All of this raises the question of shareholder returns. Will it be possible to roll out large share buyback programs again if the vast majority of cash flows must fund capital expenditures? According to BofA calculations, nearly 70% of hyperscalers' cash flow will be swallowed by capex this year and 80% next year. Over the previous ten years, it was more like 30% to 50%.
In the same boat
These companies therefore now have to turn to debt, which was not the case in the past. At the end of September, Oracle issued $18 billion in bonds; Meta raised $30 billion in late October; Alphabet $25 billion in early November; and Amazon announced in mid-November its intention to raise $15 billion. Nothing dramatic for companies with extremely strong balance sheets, but it is still a sign they need to seek financing elsewhere, that they are no longer able to shoulder all investments on their own.
Beyond the amounts to finance and the growing reliance on debt, it is the circular nature of this ecosystem that raises questions: customers financing their suppliers, equity stakes taken in every direction… And in the middle of all that, one player: OpenAI, which is not profitable but whose funding needs are estimated at $1.4 trillion by 2029.

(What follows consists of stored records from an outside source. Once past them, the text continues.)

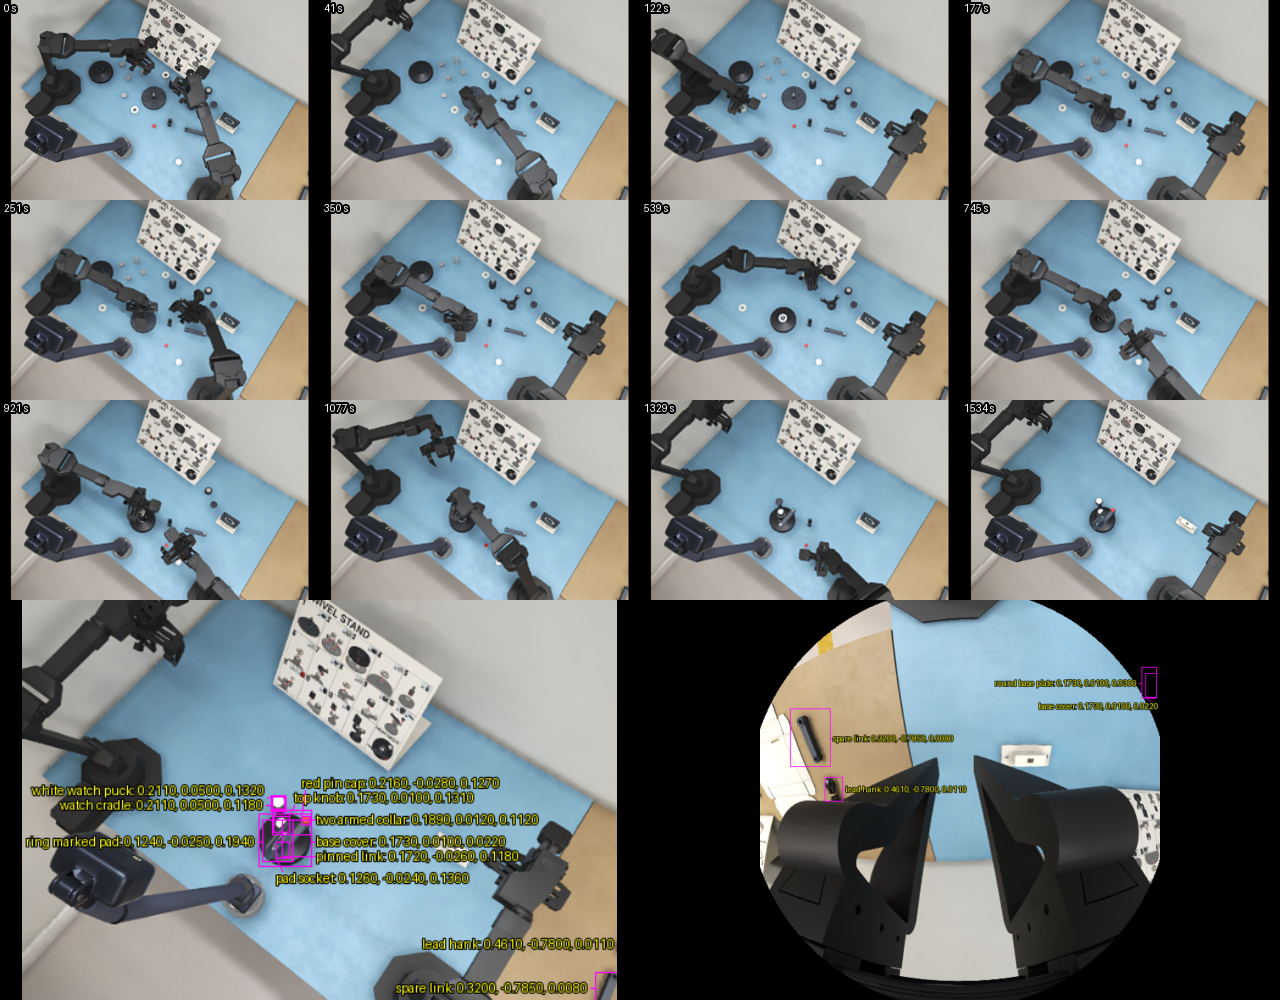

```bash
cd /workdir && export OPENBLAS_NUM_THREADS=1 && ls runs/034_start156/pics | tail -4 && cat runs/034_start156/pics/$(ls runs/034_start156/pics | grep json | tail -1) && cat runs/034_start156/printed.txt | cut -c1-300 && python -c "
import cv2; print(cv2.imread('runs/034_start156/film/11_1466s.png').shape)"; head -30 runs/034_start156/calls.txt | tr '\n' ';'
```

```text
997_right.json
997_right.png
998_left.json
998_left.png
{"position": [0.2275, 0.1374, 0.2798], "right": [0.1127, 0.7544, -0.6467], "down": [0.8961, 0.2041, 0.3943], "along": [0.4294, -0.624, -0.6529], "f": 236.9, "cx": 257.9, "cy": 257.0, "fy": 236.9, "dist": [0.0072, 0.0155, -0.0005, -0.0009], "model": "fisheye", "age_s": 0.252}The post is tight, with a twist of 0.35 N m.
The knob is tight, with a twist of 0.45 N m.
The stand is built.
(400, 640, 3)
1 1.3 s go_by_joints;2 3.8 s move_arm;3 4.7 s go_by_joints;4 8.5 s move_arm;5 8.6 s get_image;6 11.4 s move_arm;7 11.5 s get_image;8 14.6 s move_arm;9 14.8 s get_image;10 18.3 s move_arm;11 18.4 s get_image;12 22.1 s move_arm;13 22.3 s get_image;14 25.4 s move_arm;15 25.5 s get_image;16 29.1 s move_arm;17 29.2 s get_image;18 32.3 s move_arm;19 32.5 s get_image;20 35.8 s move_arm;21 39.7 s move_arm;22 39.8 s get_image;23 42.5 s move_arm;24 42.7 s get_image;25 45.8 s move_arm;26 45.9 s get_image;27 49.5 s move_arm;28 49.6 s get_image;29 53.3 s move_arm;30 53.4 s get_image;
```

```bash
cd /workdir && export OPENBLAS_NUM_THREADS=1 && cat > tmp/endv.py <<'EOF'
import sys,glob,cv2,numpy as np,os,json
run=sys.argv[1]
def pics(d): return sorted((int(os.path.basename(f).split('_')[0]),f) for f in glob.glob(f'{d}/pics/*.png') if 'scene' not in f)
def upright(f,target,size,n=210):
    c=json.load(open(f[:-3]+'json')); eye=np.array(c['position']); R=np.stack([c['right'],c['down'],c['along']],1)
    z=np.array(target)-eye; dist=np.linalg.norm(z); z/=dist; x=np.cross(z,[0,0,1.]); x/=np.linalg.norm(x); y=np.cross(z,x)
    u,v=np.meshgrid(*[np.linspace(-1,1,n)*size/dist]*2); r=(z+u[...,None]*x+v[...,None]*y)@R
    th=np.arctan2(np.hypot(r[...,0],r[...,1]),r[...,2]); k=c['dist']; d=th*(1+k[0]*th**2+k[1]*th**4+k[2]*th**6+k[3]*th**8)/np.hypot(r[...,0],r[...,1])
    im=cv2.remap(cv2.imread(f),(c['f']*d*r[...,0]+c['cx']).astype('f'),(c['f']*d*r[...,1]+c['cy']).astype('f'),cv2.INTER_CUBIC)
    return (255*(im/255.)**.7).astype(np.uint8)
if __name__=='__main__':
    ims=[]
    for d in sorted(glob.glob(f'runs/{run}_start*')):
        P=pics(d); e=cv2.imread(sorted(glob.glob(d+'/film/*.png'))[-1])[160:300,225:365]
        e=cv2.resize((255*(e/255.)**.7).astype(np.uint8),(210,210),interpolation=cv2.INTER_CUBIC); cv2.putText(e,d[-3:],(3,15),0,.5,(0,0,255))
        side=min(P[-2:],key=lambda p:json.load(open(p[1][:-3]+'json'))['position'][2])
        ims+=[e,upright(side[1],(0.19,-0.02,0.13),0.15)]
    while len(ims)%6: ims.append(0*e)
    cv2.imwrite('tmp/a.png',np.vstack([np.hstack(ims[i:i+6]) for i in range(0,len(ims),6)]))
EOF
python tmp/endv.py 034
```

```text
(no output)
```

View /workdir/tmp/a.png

The ecosystem's circularity may be the main risk. Because then, a slowdown at one player can turn into a vicious circle. But for now, the circle is virtuous. One firm's capex becomes another's revenue, and growth is there. Valuations are pricing in a bright future for everyone, and artificial intelligence carried the S&P 500 this year to the doorstep of 7,000 points and the Nasdaq beyond 25,000 points.
A K-shaped economy
And it is not just Wall Street that is being lifted by artificial intelligence; it is now the main engine of US growth. In the first half of 2025, GDP growth was 1.6%. Growth driven by AI-related investment, whose contribution to growth was 1.4 percentage points in the 1 st quarter and 1.5 points in the second quarter, according to Bank of America estimates.
In short, excluding AI investment, GDP growth is almost zero over the first half. So there are a few sectors buoyed by the AI boom and the rest of the economy is stagnating. A finding confirmed by the data on capital spending.
The AI boom has therefore brought back to life a concept that emerged with the Covid pandemic: the K-shaped economy. An economy in which some sectors rebounded strongly while others kept sinking. Today, while the US economy appears to be holding up well, it is in reality an economy in which AI drives investment and consumption depends mainly on the wealthiest slice.
And the two are linked. The AI boom is driving a surge in equity markets. A surge that translates into an increase in household wealth, especially among the wealthiest, who own the most stocks. And when your wealth rises, you are encouraged to spend more. That is the wealth effect.
This K-shaped economy concept also explains what we see in opinion polls: a majority of Americans dissatisfied with the economic situation. Despite Wall Street records, and despite strong economic growth. GDP in the third quarter rose 4.3% at an annualized rate. But at the same time, the "current economic conditions" component of the Michigan consumer sentiment index hit its lowest level in ten years in December. Because Americans are facing a cooling labor market (meaning more difficulty finding a job and fewer pay rises) and still-high prices. According to Politico, nearly half of Americans (46%) believe the cost of living is the worst they can remember.